Source Food Hydrocolloids 32 (2013)1. - ISSN 0268-005X - p. 162 - 171.
Department(s) Physics and Physical Chemistry of Foods
Food Chemistry
Publication type Refereed Article in a scientific journal
Publication year 2013
Keyword(s) air-water-interface - beta-lactoglobulin - competitive adsorption - rheological properties - surfactant systems - dynamic properties - foaming properties - liquid interfaces - mixed films - displacement
Abstract To study the applicability of oligofructose palmitic acid esters (OF-C16) as novel surfactants in food systems, the functional properties of OF-C16 were studied in the presence of whey protein isolate (WPI).

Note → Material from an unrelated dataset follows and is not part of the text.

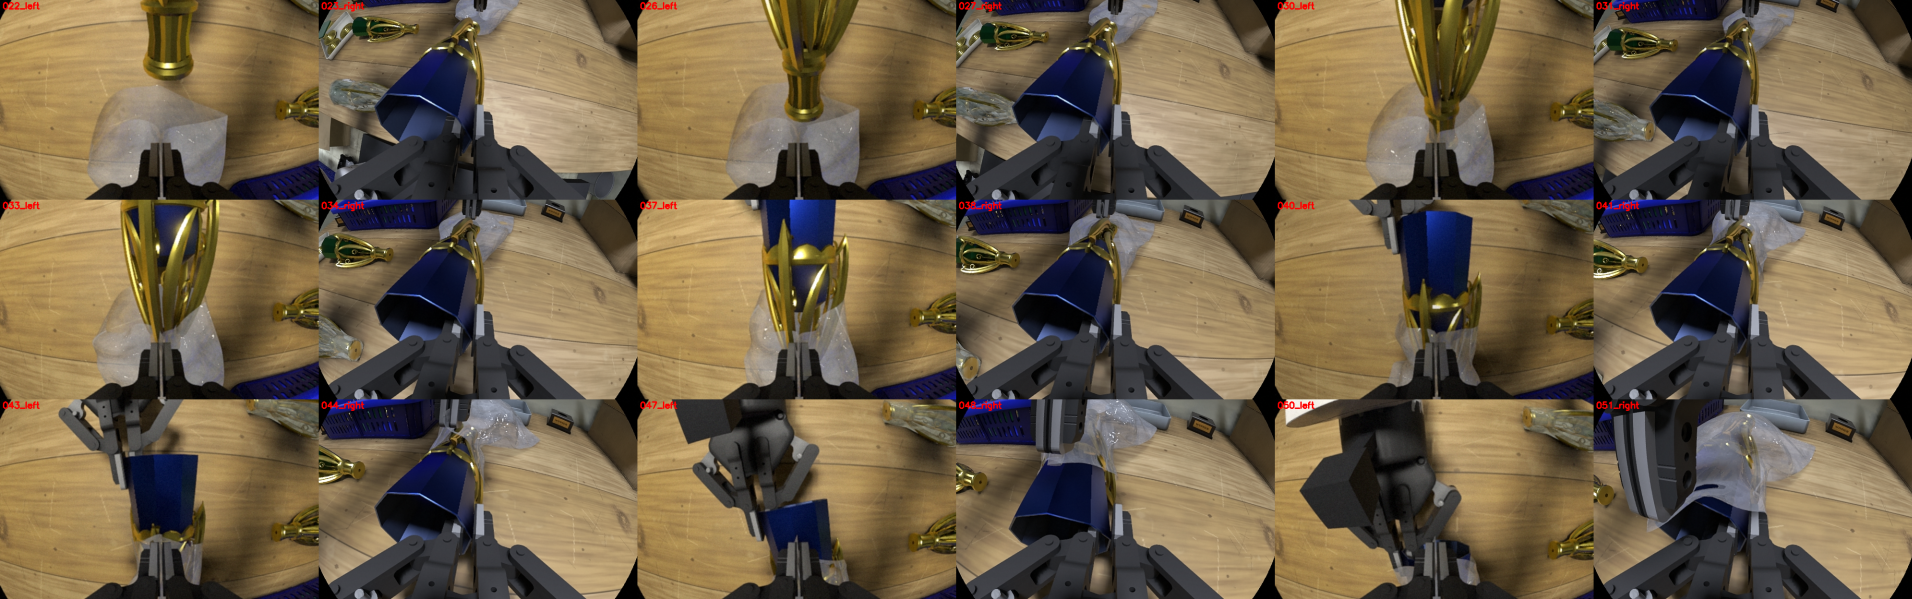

Surface tension measurements, surface dilatational rheology, foam stability tests and Brewster Angle Microscopy were used to study the competitive adsorption of WPI and OF-C16 and the displacement of WPI by OF-C16. Pure WPI stabilized interfaces had a moderate surface tension (48 mN/m) and a dilatational modulus of 90 mN/m, while pure OF-C16 stabilized interfaces had a low surface tension (30 mN/m) and a dilatational modulus of 50 mN/m. The stabilization mechanisms of WPI (elastic network formation) and of OF-C16 (surface solidification) are very different, and the combined adsorption of these two components led to a structure with a much lower dilatational modulus. At the lowest WPI concentrations (0.5% and 1%), the equilibrium surface tension was similar to a pure OF-C16 stabilized interface, pointing to a low WPI surface concentration. However, apparently still sufficient WPI had adsorbed either at or just below the interface, to prevent the OF-C16 from solidifying. Despite the low moduli, the foam stability for the mixed systems was high. The interfaces were probably stabilized by the Gibbs-Marangoni mechanism. In contrast, at the highest WPI concentration (2%), the equilibrium surface concentration of WPI was sufficiently high to decrease the interfacial mobility of OF-C16, which decreased the Gibbs-Marangoni effect and resulted in decreased foam stability. Finally, OF-C16 could also displace a fully developed WPI network from the interface.